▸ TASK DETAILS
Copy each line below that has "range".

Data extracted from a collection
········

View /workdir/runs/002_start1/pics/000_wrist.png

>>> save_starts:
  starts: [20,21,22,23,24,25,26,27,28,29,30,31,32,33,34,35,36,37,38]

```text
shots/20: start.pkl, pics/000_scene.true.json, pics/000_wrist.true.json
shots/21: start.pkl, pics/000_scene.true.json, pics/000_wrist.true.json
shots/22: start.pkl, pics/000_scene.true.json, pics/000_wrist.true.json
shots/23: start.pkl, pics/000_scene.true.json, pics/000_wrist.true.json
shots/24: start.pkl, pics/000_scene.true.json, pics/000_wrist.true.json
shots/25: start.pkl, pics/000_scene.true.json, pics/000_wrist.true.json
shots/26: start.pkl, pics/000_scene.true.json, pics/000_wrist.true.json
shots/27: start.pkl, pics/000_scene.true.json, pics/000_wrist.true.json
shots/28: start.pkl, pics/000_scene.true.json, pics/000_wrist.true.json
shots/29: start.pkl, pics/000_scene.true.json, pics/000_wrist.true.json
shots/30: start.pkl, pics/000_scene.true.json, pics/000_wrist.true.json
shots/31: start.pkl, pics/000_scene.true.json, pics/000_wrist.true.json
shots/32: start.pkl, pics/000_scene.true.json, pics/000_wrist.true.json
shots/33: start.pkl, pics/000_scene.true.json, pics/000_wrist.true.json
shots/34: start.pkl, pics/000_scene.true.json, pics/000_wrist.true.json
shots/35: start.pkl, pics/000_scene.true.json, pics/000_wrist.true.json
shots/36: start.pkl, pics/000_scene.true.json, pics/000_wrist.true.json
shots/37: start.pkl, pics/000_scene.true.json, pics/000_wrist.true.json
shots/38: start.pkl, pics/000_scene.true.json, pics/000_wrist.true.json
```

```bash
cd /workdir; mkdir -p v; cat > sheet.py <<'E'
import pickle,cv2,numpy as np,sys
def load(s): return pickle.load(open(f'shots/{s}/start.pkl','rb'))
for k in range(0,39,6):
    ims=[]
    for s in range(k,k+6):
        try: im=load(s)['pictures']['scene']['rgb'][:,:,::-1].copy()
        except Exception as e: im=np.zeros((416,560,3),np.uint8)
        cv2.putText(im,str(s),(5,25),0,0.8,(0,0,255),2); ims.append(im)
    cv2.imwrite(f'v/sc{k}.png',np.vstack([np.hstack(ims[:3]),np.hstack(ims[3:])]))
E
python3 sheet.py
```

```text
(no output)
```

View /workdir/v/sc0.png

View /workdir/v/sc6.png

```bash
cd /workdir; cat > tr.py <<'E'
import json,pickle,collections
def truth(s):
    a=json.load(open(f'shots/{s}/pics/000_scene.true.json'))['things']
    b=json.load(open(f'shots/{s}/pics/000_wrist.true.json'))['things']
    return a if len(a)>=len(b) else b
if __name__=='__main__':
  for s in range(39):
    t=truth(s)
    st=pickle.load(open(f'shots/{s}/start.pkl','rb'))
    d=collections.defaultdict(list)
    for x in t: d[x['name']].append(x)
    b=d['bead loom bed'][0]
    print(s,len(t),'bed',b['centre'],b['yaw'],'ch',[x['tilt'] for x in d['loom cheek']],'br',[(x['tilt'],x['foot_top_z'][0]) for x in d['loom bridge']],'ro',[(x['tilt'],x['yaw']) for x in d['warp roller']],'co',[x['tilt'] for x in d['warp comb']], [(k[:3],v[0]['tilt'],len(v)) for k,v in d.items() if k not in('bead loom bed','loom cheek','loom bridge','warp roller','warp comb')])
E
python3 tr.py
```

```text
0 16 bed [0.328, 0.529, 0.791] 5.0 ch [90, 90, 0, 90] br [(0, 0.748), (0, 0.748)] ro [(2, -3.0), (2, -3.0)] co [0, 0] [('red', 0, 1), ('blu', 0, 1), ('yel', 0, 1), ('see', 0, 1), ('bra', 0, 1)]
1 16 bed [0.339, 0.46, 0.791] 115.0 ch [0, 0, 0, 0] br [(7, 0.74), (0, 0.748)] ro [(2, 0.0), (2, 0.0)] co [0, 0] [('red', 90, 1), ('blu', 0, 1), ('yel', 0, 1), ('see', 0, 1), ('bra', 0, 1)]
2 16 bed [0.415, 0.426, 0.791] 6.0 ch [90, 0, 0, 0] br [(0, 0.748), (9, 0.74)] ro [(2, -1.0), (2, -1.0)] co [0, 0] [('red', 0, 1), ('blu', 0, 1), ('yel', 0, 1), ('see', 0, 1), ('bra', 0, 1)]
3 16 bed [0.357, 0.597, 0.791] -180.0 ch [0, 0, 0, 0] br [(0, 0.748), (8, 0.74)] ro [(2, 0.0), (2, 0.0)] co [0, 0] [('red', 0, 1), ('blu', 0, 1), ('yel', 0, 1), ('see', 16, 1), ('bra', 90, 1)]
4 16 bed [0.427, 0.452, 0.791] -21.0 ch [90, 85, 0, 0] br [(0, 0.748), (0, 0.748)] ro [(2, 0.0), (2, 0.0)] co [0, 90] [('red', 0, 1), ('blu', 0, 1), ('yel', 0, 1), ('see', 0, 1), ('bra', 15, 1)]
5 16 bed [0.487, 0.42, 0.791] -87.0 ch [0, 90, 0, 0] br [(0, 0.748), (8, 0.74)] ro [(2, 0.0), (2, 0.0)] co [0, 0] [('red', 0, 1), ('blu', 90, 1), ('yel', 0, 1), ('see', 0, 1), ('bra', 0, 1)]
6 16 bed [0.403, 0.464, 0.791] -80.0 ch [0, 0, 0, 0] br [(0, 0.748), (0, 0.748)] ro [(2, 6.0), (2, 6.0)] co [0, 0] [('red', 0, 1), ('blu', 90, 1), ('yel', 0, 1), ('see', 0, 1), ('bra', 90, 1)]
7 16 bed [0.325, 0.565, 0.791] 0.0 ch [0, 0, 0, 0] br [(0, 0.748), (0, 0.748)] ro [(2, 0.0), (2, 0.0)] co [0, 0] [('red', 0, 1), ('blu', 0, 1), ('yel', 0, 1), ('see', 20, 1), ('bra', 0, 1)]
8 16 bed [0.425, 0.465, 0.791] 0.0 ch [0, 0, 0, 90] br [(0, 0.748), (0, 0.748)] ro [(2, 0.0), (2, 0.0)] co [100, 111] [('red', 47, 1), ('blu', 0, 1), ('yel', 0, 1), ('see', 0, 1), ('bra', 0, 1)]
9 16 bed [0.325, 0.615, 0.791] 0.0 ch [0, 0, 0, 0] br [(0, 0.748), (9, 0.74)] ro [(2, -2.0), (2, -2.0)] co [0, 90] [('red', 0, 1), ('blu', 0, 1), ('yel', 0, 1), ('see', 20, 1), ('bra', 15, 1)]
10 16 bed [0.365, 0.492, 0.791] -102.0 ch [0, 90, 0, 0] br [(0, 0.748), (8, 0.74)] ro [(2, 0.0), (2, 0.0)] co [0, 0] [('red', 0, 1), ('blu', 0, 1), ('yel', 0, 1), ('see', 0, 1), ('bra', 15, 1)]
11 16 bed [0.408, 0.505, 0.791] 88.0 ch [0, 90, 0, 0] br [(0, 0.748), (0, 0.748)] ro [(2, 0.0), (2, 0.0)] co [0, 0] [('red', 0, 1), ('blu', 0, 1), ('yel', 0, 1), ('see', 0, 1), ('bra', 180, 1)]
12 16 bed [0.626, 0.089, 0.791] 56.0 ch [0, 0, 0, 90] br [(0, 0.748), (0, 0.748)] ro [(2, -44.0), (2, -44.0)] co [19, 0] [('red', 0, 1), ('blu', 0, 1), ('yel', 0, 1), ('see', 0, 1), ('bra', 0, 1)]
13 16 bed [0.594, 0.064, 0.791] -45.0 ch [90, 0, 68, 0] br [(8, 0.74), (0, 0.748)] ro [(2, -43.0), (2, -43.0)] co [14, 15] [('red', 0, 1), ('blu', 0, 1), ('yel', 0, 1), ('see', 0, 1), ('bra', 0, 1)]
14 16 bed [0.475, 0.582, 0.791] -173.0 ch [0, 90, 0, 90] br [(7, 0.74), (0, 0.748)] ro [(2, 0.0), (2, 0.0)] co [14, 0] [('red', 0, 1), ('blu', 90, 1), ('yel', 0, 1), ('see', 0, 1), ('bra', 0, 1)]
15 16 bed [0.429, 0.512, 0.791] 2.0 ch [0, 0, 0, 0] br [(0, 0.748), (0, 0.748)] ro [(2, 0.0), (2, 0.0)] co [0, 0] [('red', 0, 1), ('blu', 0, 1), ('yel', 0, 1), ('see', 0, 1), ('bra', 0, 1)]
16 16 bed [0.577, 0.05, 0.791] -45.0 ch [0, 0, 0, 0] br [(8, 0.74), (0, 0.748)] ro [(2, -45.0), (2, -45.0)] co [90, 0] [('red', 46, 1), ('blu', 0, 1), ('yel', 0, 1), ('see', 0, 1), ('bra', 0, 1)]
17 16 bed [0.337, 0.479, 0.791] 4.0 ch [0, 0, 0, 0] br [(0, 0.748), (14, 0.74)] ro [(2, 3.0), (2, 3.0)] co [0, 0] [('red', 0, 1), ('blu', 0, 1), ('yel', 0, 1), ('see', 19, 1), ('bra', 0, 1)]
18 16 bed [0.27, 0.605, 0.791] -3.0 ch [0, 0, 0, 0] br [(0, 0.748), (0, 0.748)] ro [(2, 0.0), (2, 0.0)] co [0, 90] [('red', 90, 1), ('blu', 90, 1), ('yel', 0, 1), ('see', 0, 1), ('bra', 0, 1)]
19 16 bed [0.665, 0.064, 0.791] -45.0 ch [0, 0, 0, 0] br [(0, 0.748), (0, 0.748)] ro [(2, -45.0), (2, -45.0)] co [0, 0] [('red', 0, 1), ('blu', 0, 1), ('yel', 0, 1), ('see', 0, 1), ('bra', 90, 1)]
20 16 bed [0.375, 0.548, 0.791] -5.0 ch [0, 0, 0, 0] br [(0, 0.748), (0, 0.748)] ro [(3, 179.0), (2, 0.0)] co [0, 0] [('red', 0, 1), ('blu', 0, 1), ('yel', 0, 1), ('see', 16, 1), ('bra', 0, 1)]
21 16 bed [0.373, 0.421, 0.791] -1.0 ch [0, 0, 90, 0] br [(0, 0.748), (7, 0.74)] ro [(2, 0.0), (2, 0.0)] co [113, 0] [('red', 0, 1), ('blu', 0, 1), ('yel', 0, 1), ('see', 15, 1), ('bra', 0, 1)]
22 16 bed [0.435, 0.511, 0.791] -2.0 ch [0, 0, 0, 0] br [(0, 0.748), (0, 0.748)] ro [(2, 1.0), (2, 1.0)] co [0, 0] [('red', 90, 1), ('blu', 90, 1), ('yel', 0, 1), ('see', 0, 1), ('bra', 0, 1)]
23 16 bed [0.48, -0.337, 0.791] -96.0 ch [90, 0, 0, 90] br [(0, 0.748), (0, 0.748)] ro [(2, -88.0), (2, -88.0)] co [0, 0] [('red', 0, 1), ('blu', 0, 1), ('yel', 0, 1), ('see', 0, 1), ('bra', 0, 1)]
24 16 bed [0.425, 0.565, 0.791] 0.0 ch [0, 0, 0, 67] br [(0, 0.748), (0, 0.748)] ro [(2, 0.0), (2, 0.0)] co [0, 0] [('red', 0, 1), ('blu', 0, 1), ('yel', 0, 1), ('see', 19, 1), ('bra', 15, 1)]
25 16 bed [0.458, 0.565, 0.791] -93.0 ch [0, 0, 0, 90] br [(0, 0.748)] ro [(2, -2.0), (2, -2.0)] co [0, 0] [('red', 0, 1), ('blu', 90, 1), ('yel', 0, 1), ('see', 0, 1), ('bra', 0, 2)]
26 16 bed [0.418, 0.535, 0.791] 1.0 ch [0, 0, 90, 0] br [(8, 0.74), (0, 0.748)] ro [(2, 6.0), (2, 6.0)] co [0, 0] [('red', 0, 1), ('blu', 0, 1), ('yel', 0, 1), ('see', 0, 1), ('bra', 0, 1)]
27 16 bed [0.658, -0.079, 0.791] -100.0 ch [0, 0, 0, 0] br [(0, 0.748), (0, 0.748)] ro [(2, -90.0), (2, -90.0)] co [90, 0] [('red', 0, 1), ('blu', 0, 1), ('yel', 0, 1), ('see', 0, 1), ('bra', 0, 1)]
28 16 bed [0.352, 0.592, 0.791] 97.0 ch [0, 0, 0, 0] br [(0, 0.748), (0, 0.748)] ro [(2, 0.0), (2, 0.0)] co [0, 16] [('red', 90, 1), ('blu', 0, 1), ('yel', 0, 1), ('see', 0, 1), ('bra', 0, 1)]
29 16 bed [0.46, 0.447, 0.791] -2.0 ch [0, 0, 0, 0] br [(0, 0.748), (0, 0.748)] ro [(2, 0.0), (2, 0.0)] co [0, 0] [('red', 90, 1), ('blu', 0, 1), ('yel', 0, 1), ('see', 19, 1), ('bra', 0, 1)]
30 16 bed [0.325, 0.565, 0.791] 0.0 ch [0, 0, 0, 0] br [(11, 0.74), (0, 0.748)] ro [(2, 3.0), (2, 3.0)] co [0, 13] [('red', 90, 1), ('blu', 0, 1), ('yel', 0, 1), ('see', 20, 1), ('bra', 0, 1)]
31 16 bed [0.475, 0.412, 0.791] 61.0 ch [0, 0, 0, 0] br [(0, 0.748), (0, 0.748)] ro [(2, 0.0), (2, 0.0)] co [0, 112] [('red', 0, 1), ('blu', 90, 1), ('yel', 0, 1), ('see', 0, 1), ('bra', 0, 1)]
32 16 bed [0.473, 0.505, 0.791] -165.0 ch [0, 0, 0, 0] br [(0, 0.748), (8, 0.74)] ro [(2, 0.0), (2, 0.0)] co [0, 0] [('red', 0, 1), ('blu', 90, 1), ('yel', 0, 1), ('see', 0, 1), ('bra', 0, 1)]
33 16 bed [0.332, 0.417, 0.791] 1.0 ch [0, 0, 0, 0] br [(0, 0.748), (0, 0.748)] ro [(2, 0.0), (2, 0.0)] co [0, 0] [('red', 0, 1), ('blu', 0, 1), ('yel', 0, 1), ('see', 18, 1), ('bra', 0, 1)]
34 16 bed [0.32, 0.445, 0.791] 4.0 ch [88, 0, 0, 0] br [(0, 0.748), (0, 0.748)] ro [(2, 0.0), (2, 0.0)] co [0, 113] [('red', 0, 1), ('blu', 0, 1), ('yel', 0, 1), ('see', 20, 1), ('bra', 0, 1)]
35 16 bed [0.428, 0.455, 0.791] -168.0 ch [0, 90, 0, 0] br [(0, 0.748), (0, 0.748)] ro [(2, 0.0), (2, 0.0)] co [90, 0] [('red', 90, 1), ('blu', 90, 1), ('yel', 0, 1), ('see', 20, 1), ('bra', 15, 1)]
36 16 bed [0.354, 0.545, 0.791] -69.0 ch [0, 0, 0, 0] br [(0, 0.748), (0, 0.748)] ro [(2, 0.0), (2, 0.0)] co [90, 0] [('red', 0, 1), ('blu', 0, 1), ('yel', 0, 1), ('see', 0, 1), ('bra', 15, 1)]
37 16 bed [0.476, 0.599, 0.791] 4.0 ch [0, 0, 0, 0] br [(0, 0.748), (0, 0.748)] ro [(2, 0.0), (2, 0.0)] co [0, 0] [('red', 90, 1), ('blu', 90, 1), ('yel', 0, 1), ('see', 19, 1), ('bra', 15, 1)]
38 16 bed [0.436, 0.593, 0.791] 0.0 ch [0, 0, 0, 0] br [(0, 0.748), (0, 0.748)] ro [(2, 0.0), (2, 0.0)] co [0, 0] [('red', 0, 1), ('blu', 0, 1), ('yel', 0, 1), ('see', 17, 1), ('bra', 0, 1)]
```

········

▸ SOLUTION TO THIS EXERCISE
for k in range(0,39,6):
    for s in range(k,k+6):
  for s in range(39):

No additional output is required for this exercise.